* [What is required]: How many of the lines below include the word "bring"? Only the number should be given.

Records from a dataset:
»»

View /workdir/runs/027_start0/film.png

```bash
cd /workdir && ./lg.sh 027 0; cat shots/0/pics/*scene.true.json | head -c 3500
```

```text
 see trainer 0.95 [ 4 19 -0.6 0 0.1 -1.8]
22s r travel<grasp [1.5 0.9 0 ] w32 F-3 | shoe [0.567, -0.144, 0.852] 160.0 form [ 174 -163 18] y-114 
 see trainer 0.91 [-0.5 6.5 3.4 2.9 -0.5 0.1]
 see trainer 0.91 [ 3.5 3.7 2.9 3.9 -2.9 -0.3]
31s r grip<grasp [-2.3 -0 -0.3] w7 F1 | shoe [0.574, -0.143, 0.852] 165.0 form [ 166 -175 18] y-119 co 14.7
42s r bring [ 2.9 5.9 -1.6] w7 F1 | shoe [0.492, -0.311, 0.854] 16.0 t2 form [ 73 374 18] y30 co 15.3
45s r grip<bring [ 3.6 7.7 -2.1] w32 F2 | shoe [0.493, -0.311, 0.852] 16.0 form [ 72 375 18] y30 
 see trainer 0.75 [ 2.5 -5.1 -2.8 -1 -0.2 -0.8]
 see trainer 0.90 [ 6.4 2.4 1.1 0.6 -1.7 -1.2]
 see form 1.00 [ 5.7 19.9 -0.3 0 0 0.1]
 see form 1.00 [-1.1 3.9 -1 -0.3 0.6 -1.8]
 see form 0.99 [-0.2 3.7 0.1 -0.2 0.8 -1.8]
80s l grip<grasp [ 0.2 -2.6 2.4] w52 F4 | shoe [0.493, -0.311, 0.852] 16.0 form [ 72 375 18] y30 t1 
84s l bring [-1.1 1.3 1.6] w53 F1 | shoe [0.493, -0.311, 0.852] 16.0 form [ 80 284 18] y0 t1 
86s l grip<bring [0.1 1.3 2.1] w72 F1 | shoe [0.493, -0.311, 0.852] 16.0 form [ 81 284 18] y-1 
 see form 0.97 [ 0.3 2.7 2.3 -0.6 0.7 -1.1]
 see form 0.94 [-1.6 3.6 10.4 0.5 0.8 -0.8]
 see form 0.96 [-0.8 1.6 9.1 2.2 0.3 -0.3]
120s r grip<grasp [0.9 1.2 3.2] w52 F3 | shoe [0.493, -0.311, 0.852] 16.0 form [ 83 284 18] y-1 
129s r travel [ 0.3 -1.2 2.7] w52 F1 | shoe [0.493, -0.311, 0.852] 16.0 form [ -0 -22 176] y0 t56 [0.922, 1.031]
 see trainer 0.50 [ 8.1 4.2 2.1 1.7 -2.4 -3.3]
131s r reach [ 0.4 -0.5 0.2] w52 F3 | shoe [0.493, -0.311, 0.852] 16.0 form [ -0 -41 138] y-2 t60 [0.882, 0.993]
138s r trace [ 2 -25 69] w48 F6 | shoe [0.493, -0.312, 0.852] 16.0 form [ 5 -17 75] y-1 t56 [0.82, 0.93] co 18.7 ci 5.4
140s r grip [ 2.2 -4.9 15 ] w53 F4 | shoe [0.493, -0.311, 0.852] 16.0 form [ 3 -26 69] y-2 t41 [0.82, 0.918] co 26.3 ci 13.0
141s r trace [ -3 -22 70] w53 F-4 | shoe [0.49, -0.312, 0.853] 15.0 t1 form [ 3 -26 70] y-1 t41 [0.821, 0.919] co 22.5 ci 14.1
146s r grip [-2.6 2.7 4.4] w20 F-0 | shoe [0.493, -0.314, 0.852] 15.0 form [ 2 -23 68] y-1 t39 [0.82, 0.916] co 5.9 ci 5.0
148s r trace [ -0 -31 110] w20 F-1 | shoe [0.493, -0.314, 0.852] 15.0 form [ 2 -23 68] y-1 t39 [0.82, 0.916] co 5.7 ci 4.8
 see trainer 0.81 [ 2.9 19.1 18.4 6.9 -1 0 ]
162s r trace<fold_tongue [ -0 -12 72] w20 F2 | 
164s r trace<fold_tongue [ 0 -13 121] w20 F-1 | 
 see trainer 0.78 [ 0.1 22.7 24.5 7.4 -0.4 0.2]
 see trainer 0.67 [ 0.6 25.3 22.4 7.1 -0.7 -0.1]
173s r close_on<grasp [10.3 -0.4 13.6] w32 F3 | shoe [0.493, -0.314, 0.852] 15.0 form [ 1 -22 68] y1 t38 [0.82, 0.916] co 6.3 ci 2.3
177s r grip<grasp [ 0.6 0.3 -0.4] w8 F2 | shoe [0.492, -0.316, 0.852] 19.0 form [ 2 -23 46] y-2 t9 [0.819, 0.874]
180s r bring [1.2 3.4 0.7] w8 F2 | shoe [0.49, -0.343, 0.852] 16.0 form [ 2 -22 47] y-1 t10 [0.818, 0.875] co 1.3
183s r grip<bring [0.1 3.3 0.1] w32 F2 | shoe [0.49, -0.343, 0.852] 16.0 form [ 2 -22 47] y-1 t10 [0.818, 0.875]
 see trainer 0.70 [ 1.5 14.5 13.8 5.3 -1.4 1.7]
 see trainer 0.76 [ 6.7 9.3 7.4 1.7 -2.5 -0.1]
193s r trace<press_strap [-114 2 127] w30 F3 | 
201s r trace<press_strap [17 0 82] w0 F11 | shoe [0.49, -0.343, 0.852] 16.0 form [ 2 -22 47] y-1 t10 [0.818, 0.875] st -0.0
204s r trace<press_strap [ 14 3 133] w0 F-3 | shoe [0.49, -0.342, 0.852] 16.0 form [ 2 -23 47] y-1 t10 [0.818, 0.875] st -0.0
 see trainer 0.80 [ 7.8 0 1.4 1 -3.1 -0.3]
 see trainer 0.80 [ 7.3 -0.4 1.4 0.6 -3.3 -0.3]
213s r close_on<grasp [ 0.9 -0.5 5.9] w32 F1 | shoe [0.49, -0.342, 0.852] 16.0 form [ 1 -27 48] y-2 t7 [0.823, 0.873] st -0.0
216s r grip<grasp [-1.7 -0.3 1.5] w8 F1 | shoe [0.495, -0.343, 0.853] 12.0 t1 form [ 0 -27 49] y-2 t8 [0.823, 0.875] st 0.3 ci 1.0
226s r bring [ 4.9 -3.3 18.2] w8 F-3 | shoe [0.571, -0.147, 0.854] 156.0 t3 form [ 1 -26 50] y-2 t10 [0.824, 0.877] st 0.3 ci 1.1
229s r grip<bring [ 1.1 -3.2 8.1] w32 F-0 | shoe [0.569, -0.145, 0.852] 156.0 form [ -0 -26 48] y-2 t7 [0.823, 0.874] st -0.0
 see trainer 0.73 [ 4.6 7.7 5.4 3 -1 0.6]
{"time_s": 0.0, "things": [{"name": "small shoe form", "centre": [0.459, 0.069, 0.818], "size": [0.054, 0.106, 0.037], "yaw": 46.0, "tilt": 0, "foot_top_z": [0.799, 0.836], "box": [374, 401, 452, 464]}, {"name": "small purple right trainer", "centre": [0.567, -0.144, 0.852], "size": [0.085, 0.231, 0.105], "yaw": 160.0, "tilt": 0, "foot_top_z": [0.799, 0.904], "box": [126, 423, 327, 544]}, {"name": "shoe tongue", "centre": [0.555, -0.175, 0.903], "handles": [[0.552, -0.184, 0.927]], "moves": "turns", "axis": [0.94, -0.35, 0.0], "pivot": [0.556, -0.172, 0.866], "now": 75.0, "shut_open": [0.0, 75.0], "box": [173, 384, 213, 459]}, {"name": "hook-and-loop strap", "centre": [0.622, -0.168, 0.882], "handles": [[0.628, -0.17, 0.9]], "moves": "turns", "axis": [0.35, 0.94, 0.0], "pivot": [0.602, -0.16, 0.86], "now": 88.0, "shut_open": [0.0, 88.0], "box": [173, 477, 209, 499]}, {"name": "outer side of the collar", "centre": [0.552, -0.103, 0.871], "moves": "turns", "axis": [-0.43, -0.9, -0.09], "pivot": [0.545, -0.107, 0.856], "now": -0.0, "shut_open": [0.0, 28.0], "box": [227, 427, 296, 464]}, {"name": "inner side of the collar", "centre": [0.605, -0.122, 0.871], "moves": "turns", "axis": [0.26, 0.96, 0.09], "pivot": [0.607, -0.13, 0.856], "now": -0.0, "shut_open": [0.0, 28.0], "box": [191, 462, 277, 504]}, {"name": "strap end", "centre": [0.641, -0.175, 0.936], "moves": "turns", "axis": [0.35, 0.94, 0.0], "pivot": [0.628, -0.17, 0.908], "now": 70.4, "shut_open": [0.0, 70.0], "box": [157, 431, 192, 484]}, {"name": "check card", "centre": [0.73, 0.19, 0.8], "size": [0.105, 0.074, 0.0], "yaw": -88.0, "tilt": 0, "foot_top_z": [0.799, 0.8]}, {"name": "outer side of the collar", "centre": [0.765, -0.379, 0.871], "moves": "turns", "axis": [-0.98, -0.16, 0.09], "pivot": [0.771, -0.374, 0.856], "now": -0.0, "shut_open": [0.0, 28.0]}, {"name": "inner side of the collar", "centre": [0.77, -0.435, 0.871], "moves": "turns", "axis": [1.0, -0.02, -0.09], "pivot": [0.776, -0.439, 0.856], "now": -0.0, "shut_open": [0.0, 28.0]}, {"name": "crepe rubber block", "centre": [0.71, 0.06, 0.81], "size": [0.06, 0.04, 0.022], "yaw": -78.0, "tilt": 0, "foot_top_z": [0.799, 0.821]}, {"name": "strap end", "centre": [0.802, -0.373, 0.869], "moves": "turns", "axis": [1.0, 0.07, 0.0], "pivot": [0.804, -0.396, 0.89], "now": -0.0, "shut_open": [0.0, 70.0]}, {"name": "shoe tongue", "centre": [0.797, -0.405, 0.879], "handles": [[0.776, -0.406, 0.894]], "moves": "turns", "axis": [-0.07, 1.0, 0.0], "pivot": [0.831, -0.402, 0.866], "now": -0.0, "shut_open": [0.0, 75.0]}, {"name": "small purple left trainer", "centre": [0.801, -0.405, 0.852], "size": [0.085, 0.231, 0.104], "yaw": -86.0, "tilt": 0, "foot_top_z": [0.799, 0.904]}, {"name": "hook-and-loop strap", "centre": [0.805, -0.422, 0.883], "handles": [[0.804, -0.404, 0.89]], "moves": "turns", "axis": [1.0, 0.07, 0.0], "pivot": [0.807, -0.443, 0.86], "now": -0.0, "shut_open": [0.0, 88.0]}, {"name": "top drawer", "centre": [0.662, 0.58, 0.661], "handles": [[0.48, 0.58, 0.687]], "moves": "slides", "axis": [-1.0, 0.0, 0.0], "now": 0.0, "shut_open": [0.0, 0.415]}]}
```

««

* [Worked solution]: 8